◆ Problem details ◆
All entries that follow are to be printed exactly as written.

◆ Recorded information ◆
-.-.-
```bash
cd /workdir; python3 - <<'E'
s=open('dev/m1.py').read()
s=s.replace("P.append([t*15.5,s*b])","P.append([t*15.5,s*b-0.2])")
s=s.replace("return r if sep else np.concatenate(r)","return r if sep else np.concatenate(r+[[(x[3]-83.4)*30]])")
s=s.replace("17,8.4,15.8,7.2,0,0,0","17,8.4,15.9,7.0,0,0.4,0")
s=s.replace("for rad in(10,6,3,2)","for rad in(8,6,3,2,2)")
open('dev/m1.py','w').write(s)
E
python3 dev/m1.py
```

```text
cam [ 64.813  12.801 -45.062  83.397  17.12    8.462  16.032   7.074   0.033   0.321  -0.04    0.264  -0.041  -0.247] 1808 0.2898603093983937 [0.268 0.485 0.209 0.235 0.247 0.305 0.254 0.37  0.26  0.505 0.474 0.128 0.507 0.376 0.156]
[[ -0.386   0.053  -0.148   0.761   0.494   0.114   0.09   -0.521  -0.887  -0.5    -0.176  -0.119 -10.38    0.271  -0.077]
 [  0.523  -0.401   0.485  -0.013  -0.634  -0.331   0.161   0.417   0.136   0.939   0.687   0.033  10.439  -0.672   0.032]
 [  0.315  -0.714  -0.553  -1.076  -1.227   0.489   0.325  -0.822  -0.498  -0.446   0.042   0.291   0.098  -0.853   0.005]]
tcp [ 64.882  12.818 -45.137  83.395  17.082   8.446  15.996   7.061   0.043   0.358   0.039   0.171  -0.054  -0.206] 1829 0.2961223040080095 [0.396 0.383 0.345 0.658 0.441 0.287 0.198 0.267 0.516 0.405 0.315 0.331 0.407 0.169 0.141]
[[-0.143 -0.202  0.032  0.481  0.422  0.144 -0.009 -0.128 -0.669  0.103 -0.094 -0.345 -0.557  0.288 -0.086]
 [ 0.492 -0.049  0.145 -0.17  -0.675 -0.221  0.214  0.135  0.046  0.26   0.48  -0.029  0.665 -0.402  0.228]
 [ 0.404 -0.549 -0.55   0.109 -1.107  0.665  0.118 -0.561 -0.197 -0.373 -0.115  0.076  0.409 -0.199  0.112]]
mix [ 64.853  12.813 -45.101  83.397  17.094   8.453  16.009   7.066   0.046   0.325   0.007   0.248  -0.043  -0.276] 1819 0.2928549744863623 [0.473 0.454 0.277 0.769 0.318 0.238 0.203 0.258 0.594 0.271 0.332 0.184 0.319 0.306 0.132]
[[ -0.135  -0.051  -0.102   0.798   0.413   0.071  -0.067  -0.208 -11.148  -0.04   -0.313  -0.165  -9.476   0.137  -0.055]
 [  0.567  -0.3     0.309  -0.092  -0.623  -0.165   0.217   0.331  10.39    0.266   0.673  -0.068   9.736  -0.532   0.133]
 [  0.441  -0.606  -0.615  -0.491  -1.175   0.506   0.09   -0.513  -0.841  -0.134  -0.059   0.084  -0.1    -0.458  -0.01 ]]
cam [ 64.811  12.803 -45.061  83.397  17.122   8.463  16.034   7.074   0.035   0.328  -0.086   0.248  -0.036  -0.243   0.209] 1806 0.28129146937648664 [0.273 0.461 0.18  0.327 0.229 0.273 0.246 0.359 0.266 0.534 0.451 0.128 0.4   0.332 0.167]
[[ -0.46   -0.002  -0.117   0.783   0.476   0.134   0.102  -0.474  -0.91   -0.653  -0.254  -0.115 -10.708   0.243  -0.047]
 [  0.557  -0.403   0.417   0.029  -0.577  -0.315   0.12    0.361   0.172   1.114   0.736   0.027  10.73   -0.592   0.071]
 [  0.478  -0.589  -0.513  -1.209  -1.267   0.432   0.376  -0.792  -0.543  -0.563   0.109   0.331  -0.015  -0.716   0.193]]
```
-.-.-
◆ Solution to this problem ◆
```bash
cd /workdir; python3 - <<'E'
s=open('dev/m1.py').read()
s=s.replace("P.append([t*15.5,s*b])","P.append([t*15.5,s*b-0.2])")
s=s.replace("return r if sep else np.concatenate(r)","return r if sep else np.concatenate(r+[[(x[3]-83.4)*30]])")
s=s.replace("17,8.4,15.8,7.2,0,0,0","17,8.4,15.9,7.0,0,0.4,0")
s=s.replace("for rad in(10,6,3,2)","for rad in(8,6,3,2,2)")
open('dev/m1.py','w').write(s)
E
python3 dev/m1.py
```

```text
cam [ 64.813  12.801 -45.062  83.397  17.12    8.462  16.032   7.074   0.033   0.321  -0.04    0.264  -0.041  -0.247] 1808 0.2898603093983937 [0.268 0.485 0.209 0.235 0.247 0.305 0.254 0.37  0.26  0.505 0.474 0.128 0.507 0.376 0.156]
[[ -0.386   0.053  -0.148   0.761   0.494   0.114   0.09   -0.521  -0.887  -0.5    -0.176  -0.119 -10.38    0.271  -0.077]
 [  0.523  -0.401   0.485  -0.013  -0.634  -0.331   0.161   0.417   0.136   0.939   0.687   0.033  10.439  -0.672   0.032]
 [  0.315  -0.714  -0.553  -1.076  -1.227   0.489   0.325  -0.822  -0.498  -0.446   0.042   0.291   0.098  -0.853   0.005]]
tcp [ 64.882  12.818 -45.137  83.395  17.082   8.446  15.996   7.061   0.043   0.358   0.039   0.171  -0.054  -0.206] 1829 0.2961223040080095 [0.396 0.383 0.345 0.658 0.441 0.287 0.198 0.267 0.516 0.405 0.315 0.331 0.407 0.169 0.141]
[[-0.143 -0.202  0.032  0.481  0.422  0.144 -0.009 -0.128 -0.669  0.103 -0.094 -0.345 -0.557  0.288 -0.086]
 [ 0.492 -0.049  0.145 -0.17  -0.675 -0.221  0.214  0.135  0.046  0.26   0.48  -0.029  0.665 -0.402  0.228]
 [ 0.404 -0.549 -0.55   0.109 -1.107  0.665  0.118 -0.561 -0.197 -0.373 -0.115  0.076  0.409 -0.199  0.112]]
mix [ 64.853  12.813 -45.101  83.397  17.094   8.453  16.009   7.066   0.046   0.325   0.007   0.248  -0.043  -0.276] 1819 0.2928549744863623 [0.473 0.454 0.277 0.769 0.318 0.238 0.203 0.258 0.594 0.271 0.332 0.184 0.319 0.306 0.132]
[[ -0.135  -0.051  -0.102   0.798   0.413   0.071  -0.067  -0.208 -11.148  -0.04   -0.313  -0.165  -9.476   0.137  -0.055]
 [  0.567  -0.3     0.309  -0.092  -0.623  -0.165   0.217   0.331  10.39    0.266   0.673  -0.068   9.736  -0.532   0.133]
 [  0.441  -0.606  -0.615  -0.491  -1.175   0.506   0.09   -0.513  -0.841  -0.134  -0.059   0.084  -0.1    -0.458  -0.01 ]]
cam [ 64.811  12.803 -45.061  83.397  17.122   8.463  16.034   7.074   0.035   0.328  -0.086   0.248  -0.036  -0.243   0.209] 1806 0.28129146937648664 [0.273 0.461 0.18  0.327 0.229 0.273 0.246 0.359 0.266 0.534 0.451 0.128 0.4   0.332 0.167]
[[ -0.46   -0.002  -0.117   0.783   0.476   0.134   0.102  -0.474  -0.91   -0.653  -0.254  -0.115 -10.708   0.243  -0.047]
 [  0.557  -0.403   0.417   0.029  -0.577  -0.315   0.12    0.361   0.172   1.114   0.736   0.027  10.73   -0.592   0.071]
 [  0.478  -0.589  -0.513  -1.209  -1.267   0.432   0.376  -0.792  -0.543  -0.563   0.109   0.331  -0.015  -0.716   0.193]]
```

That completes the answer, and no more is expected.